One extreme example is the NS16032 or NS32016:

The CPU was first sold as "16-bit CPU" named "NS16032".

Later, the manufacturer decided to sell exactly the same CPU as "32-bit CPU" under the name "NS32016".

This example shows that there is no real objective criterion that decides if a CPU is a 16- or a 32-bit CPU.

Another example is the Infineon XC2000 which was marketed as "32-bit CPU" some years ago although the derivative I was working with had 16- and 40-bit registers but (as far as I remember) absolutely nothing which was 32 bits wide.

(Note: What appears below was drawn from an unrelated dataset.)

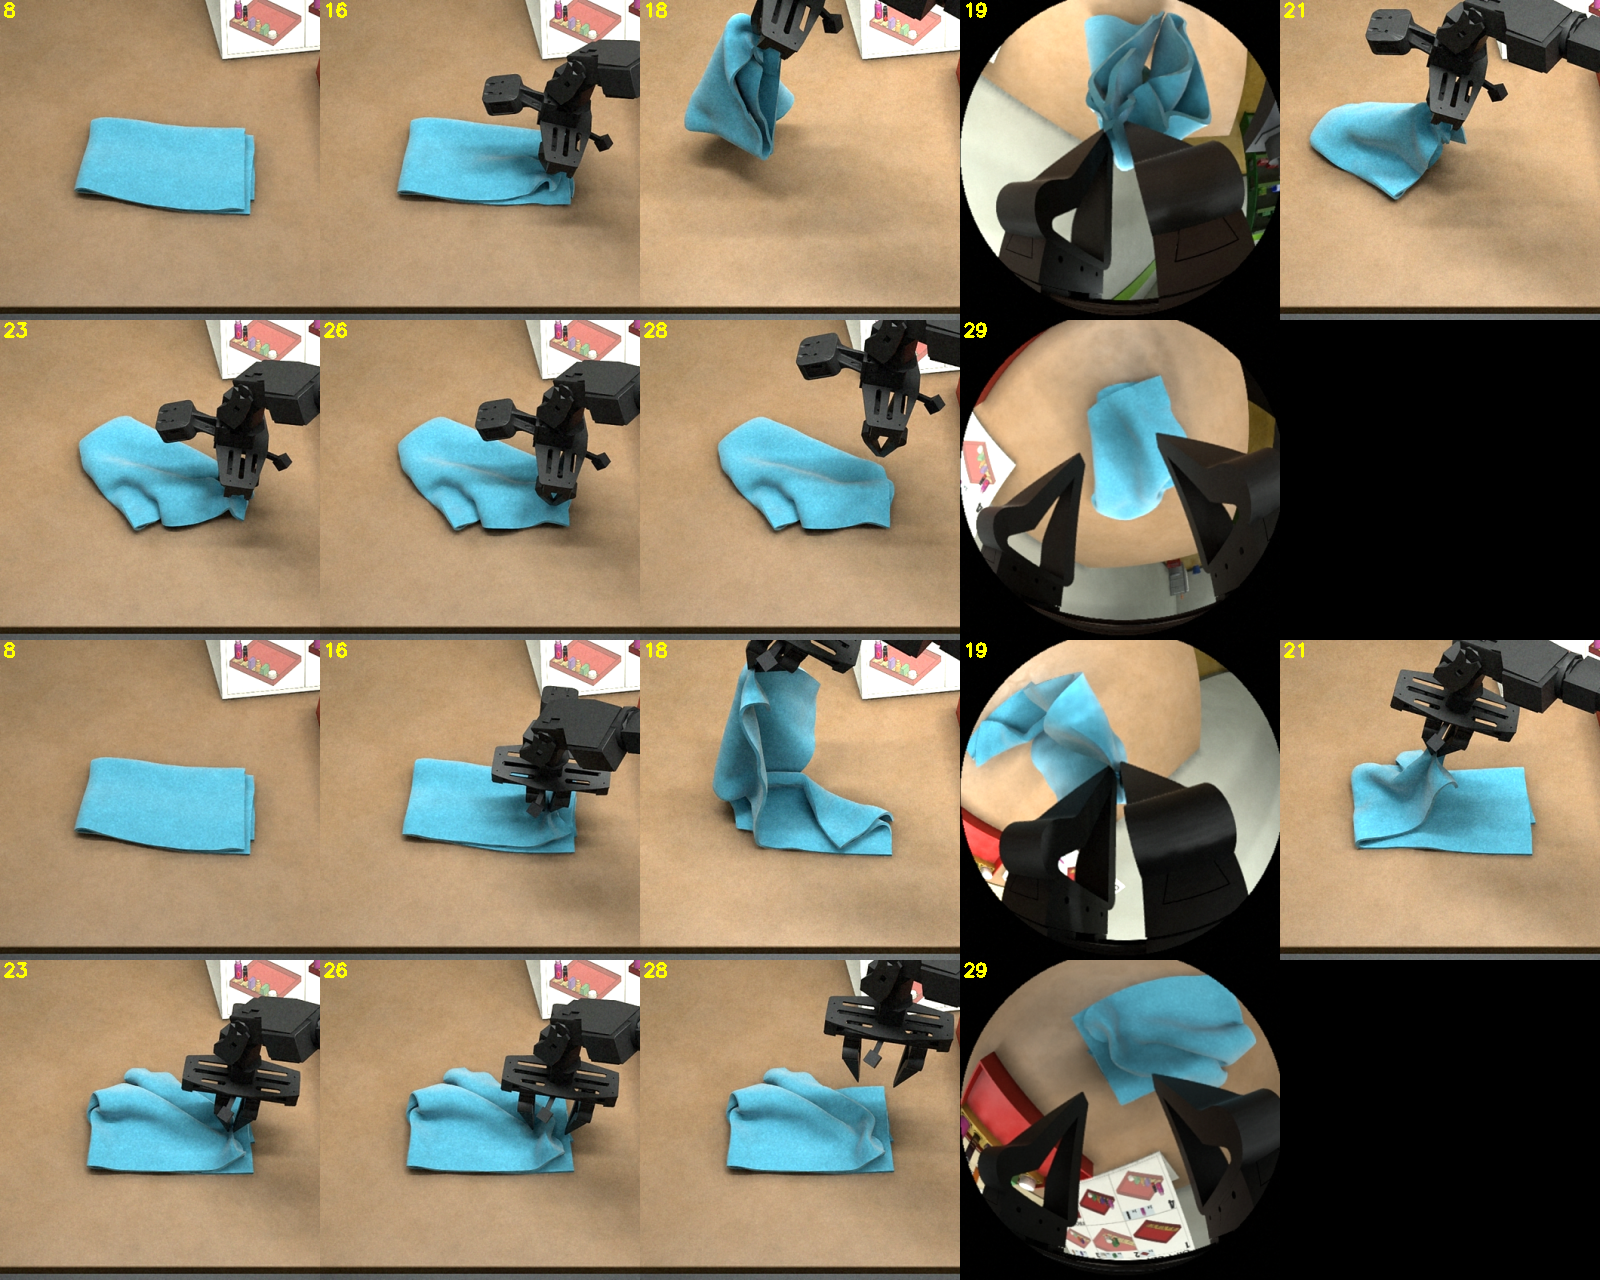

... how much memory it can address.

I have heard of different criteria why I CPU is seen as 16- or 32-bit CPU.

However, I never saw that anybody used this criterion!

Most CPUs I know do not have its "bitness" as address bus width:

Modern 64-bit PC CPUs have 48 bits address bus width which means that they can access 2^48 bytes of memory...

Why the Intel 8086 CPU is called a 16-bit CPU?

There are three common criteria to define the "bitness" of a CPU:

  1. The width of the data bus
  2. The width of general purpose registers
  3. The width of operations (e.g. the CPU can perform a 16-bit addition)

There are a lot of examples of CPUs where these three criteria lead to different results:

  • Motorola 68000, Intel 80386SX, NS16032/NS32016
    (16 bits according to 1., but 32 bits according to 2. and 3.)
    This explains why NS could sell the CPU as "16-bit" CPU first and later sell it as "32-bit CPU".
  • Intel 8088 (8 bits according to 1., but 16 bits according to 2. and 3.)
  • Zilog 8000 (16 bits according to 1. and 2., but 32 bits according to 3.)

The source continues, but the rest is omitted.